Because of big law firms’ practice of recruiting two years in advance, the changes won’t finish taking effect until September 2016, when students recruited this year begin their training contracts.

The reduction in training contract numbers only applies to Mayer Brown’s September trainee intake, which has been scaled back from 18 in 2012 (trainees recruited in 2010) to 10-11 from 2013 onwards. The firm’s five-strong March intake has remained constant and will continue to do so.

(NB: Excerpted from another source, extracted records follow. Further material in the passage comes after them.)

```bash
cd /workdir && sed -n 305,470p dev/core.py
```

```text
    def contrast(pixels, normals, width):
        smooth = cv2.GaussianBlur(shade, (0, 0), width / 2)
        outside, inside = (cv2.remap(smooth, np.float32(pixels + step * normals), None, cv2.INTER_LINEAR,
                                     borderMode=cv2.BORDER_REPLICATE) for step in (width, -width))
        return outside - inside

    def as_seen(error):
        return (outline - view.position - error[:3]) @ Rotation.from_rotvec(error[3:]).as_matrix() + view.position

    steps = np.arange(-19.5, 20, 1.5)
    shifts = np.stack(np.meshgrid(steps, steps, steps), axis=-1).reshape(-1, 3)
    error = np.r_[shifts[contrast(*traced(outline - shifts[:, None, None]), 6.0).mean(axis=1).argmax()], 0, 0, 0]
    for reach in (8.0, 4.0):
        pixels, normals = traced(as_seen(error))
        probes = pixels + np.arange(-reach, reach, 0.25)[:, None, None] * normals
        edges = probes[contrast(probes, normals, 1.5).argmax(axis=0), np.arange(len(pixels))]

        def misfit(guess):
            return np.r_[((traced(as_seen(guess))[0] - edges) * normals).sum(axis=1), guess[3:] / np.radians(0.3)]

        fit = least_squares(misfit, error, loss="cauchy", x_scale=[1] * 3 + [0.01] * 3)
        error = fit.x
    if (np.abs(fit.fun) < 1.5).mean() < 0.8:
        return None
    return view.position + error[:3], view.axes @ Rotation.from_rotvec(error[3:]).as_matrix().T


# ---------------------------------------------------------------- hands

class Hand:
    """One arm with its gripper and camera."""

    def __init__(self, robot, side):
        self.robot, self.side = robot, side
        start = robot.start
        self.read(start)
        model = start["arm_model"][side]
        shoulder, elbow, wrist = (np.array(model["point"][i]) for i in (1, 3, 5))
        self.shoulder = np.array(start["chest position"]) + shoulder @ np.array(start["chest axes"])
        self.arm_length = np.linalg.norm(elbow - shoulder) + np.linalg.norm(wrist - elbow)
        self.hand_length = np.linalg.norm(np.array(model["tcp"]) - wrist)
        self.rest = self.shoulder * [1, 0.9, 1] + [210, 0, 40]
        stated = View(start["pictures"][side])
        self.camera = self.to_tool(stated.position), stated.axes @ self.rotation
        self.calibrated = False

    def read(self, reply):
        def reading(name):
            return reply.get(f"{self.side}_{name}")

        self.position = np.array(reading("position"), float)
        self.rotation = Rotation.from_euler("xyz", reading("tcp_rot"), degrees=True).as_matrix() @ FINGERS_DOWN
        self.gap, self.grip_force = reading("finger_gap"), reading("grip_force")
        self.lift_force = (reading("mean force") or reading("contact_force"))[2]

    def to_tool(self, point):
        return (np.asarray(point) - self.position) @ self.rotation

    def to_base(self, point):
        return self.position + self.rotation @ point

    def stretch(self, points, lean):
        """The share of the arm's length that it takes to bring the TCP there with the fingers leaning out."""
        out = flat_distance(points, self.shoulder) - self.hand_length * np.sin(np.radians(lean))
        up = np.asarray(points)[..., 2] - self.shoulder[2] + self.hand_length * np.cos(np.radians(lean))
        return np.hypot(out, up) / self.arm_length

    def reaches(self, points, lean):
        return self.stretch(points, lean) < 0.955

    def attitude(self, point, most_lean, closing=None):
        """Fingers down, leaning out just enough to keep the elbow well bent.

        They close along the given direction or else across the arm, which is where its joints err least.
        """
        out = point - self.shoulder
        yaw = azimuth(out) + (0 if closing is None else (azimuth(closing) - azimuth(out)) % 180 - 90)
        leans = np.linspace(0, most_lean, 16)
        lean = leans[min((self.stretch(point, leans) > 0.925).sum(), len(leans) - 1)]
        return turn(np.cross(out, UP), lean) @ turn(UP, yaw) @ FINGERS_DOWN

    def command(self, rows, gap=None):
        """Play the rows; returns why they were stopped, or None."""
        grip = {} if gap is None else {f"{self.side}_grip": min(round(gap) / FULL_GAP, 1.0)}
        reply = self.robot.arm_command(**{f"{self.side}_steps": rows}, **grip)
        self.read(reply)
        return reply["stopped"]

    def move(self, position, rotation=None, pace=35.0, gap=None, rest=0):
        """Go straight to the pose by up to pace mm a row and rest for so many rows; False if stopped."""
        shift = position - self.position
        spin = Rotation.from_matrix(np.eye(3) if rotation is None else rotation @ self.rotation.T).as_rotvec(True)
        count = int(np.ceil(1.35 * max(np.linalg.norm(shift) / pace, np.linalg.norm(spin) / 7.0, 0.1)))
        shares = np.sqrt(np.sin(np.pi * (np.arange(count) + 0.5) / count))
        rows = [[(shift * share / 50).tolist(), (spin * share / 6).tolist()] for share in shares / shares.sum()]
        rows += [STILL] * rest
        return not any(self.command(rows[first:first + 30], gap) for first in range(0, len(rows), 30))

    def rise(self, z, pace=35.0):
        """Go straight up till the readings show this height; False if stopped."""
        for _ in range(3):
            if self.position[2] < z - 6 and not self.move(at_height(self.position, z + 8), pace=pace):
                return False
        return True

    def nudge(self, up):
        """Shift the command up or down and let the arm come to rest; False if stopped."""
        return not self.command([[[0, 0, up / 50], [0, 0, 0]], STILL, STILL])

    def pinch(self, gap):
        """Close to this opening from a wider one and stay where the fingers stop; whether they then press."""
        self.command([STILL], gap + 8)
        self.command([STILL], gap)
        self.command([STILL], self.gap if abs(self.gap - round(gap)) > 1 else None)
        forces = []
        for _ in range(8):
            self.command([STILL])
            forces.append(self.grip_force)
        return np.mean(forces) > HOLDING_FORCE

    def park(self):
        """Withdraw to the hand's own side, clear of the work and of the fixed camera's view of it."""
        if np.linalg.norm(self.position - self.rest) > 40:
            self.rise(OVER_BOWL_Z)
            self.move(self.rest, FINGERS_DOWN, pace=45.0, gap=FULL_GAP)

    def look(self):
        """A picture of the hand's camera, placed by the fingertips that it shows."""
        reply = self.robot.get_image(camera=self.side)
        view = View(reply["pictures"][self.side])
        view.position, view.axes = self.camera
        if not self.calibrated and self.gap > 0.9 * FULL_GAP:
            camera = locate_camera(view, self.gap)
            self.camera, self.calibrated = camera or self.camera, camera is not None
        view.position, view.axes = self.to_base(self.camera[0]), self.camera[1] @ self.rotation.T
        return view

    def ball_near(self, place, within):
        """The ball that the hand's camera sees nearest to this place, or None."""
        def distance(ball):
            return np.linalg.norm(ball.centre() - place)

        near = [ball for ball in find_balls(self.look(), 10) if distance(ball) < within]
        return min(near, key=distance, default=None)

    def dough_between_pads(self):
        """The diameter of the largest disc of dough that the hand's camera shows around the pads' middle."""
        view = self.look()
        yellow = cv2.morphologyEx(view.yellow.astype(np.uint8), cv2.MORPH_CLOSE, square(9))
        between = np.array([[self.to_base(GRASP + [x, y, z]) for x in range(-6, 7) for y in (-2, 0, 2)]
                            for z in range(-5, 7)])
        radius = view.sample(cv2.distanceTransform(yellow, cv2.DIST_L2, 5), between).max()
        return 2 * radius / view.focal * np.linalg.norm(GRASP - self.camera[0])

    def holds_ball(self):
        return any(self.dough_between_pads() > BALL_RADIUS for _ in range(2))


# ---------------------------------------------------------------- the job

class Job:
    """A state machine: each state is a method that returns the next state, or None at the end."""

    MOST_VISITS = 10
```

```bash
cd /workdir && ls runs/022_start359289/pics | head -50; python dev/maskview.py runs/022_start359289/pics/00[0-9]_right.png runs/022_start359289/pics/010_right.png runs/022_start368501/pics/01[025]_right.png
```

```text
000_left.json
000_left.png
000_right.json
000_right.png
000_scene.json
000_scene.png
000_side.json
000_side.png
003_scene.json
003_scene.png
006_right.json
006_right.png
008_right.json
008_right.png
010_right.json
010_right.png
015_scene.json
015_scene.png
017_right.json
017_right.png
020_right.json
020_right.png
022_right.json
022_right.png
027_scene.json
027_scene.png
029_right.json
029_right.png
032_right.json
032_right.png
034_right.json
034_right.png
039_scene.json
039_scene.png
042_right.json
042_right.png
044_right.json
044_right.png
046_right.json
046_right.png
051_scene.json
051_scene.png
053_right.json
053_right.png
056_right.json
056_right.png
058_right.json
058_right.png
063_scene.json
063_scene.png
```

Caroline Sarson, Mayer Brown’s graduate recruitment manager, told Legal Cheek:

“The firm made a decision three years ago to recalibrate the number of trainees we take on, partly for business needs and partly to ensure that we retain as many trainees as possible. That process has now been concluded. “

Mayer Brown posted a low trainee retention rate in Spring this year, when just two out of its five trainees were retained. But the firm has made a significant improvement with its newly-announced Autumn figure, with ten training contracts offered to the 15 trainees who applied for newly qualified positions. A further three trainees from the 18-strong cohort chose not to apply for a full-time role, giving the firm a retention rate of between 55%-67% depending on how you crunch the figures.

Other firms to have significantly cut trainee recruitment of late include magic circle giant Allen & Overy and City media practice Olswang, where training contracting numbers have fallen by 30% and 50% respectively. However, with these cuts having been concluded there is a sense that training contracts are now slowly on the rise again, with the Law Society’s recently-released ‘Annual Statistics Report’ for 2013 recording a rise in training contracts from 4,869 in 2012 to 5,302 in 2013.